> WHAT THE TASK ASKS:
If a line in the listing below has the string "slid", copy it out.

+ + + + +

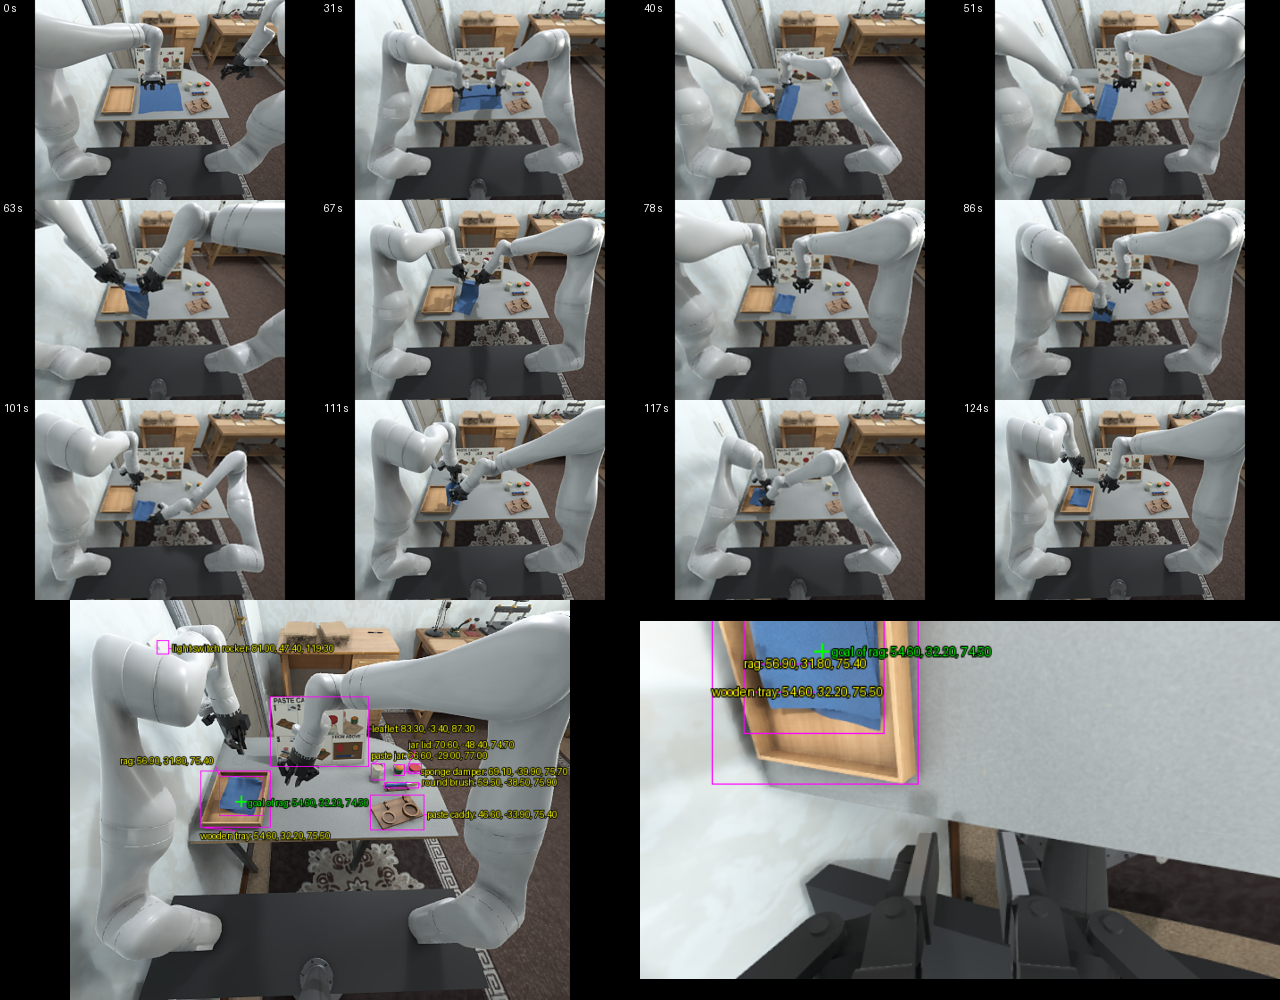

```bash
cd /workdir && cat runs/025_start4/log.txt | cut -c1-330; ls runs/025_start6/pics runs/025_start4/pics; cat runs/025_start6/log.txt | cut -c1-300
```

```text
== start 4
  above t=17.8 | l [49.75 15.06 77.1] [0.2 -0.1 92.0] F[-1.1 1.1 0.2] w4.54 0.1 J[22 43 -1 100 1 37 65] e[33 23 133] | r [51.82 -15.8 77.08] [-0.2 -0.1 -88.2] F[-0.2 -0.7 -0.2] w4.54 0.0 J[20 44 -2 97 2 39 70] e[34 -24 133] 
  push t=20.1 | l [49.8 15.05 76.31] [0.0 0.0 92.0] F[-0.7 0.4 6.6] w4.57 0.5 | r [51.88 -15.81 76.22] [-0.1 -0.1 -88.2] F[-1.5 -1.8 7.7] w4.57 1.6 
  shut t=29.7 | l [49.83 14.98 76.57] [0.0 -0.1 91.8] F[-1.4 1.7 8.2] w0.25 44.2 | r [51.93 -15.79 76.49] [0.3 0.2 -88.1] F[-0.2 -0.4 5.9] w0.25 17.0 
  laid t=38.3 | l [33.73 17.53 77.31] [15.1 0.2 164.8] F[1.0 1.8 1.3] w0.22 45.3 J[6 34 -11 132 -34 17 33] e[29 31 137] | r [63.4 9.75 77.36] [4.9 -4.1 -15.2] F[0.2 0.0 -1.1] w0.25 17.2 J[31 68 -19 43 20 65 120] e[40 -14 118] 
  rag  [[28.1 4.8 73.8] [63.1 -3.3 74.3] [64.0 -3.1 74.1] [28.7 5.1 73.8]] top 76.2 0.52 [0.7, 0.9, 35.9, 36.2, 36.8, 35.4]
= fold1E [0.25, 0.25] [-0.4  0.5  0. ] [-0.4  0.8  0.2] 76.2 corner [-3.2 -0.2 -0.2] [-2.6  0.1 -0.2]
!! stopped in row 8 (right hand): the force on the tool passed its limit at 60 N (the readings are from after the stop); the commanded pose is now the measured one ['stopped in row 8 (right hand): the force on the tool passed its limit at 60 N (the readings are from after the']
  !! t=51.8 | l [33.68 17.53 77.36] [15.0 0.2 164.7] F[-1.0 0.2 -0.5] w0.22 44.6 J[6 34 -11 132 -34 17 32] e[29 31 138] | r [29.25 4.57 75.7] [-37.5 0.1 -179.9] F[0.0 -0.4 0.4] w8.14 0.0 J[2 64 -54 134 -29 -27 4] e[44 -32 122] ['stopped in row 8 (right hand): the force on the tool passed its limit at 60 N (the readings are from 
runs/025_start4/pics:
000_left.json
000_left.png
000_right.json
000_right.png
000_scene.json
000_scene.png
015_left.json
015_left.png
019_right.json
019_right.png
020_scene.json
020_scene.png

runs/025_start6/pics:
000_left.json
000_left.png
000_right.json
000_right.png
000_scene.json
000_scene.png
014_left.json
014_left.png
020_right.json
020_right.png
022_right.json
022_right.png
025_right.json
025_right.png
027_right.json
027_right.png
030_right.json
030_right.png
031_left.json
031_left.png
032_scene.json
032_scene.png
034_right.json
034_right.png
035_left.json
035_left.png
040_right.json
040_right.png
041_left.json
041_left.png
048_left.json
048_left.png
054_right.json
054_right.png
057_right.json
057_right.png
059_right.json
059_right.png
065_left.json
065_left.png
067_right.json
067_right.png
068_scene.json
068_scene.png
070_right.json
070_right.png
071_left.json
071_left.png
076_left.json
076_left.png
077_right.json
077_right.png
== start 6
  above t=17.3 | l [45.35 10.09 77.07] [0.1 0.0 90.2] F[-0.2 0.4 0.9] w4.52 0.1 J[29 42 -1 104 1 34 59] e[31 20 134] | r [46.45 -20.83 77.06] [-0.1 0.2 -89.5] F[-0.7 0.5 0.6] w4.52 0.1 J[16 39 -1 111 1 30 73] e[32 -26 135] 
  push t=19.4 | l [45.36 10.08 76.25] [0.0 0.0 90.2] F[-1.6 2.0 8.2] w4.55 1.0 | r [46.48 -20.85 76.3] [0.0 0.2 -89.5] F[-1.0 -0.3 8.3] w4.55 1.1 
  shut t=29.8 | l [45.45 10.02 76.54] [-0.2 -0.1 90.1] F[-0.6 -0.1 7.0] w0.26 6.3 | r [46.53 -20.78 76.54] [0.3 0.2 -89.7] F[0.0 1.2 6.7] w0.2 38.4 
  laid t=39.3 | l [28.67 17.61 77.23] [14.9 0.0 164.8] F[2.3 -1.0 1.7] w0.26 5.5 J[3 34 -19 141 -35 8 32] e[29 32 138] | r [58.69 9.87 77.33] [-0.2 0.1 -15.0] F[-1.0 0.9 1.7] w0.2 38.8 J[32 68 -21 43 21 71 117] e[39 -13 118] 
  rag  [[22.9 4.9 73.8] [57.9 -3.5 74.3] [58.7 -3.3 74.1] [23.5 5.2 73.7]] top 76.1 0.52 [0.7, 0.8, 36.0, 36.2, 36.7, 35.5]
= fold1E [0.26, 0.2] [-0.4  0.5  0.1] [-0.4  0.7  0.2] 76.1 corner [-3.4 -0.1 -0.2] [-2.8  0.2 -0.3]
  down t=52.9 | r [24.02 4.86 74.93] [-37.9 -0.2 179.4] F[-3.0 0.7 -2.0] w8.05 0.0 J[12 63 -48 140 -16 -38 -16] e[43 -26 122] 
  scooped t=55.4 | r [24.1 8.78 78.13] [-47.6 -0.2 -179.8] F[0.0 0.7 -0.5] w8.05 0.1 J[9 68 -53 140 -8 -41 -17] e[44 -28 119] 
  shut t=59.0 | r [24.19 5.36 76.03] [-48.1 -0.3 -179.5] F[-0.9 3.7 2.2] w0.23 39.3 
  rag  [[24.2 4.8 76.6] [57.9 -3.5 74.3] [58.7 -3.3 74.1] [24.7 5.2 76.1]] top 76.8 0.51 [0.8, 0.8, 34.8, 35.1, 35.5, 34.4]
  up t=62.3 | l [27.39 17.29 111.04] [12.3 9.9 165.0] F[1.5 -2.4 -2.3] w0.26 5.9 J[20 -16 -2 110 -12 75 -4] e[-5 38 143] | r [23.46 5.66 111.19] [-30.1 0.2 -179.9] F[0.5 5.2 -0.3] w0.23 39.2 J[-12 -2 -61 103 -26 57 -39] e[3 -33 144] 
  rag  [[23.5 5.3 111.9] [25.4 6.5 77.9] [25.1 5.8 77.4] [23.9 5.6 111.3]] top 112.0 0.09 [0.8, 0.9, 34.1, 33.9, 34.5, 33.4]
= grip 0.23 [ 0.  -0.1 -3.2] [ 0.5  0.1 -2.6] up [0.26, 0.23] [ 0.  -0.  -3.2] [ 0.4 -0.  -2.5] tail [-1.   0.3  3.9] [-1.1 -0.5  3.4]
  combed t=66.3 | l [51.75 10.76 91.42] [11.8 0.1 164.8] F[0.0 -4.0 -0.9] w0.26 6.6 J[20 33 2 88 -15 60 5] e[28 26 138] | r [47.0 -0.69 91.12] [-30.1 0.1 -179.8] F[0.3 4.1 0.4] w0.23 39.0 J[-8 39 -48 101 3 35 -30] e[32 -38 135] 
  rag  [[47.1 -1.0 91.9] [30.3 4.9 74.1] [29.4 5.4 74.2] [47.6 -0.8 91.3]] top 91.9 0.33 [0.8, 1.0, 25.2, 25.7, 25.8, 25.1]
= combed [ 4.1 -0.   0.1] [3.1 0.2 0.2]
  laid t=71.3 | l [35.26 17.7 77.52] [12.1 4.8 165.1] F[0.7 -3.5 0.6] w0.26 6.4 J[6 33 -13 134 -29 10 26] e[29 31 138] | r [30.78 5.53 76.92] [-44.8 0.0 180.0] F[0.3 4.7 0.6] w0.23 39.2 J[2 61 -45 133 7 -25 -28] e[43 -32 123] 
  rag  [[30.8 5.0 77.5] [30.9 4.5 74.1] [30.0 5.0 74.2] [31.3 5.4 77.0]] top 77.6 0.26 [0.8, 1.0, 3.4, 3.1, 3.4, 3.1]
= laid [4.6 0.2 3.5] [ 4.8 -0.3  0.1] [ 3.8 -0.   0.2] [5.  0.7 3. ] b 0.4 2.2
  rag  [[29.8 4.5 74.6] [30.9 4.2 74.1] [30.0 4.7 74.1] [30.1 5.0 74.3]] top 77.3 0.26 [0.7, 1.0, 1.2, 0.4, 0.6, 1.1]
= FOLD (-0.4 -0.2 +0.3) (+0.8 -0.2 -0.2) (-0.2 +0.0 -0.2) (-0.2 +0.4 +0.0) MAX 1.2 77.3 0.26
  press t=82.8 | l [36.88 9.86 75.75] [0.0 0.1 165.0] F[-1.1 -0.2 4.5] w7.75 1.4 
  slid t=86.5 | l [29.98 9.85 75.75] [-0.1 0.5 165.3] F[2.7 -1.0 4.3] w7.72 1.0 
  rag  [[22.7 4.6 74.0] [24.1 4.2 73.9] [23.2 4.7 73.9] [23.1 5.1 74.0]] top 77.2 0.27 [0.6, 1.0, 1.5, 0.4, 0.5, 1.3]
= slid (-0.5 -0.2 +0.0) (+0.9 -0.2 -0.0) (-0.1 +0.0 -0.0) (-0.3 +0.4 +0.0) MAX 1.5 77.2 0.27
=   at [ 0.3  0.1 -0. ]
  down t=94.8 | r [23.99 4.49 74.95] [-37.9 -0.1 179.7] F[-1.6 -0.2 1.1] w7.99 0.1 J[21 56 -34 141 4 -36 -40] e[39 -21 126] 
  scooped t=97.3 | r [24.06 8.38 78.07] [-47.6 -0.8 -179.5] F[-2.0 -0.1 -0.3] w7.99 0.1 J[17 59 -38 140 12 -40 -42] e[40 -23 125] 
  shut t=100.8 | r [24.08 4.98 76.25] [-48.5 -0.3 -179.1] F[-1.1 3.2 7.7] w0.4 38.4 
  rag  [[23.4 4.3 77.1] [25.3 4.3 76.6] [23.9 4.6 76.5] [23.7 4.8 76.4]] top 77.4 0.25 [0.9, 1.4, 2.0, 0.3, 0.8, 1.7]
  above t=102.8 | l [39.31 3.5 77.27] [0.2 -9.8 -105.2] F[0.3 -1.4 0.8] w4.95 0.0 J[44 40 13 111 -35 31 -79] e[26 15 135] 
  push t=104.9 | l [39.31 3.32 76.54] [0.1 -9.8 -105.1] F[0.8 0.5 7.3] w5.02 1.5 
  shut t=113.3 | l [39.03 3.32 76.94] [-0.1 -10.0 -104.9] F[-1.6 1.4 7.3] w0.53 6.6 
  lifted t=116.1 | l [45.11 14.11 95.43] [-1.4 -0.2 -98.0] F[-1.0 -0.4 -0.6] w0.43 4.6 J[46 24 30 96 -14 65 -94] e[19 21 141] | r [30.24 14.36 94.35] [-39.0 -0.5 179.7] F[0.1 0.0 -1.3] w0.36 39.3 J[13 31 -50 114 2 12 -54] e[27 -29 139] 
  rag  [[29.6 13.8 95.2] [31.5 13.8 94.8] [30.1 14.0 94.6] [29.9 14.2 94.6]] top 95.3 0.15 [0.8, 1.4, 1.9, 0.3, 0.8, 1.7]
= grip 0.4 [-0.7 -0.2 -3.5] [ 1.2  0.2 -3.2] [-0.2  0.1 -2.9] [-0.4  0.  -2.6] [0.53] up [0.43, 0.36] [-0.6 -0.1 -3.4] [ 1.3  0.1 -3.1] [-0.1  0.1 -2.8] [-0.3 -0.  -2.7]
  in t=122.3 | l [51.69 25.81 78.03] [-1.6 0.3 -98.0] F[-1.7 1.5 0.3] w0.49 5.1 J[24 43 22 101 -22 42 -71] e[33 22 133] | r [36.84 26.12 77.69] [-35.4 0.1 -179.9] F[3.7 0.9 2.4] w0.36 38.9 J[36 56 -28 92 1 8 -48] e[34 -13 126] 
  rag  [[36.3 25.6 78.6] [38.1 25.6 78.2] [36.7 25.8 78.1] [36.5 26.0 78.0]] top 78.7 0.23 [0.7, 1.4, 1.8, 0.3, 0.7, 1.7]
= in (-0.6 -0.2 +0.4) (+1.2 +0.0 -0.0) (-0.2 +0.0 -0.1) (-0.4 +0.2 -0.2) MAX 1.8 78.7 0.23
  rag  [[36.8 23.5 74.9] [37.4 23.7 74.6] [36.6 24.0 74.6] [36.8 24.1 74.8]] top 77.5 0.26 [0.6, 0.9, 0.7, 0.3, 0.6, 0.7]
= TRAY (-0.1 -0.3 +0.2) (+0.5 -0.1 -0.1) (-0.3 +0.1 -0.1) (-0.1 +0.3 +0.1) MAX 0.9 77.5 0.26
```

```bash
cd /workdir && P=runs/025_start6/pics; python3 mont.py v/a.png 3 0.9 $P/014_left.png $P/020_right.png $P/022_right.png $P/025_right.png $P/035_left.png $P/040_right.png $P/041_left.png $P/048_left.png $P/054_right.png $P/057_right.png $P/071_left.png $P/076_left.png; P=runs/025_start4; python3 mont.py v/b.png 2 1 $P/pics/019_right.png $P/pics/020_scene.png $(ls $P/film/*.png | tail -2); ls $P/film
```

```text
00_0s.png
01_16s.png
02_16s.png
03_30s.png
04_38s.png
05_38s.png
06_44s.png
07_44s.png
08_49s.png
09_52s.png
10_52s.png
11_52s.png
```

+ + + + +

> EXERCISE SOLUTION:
  slid t=86.5 | l [29.98 9.85 75.75] [-0.1 0.5 165.3] F[2.7 -1.0 4.3] w7.72 1.0 
= slid (-0.5 -0.2 +0.0) (+0.9 -0.2 -0.0) (-0.1 +0.0 -0.0) (-0.3 +0.4 +0.0) MAX 1.5 77.2 0.27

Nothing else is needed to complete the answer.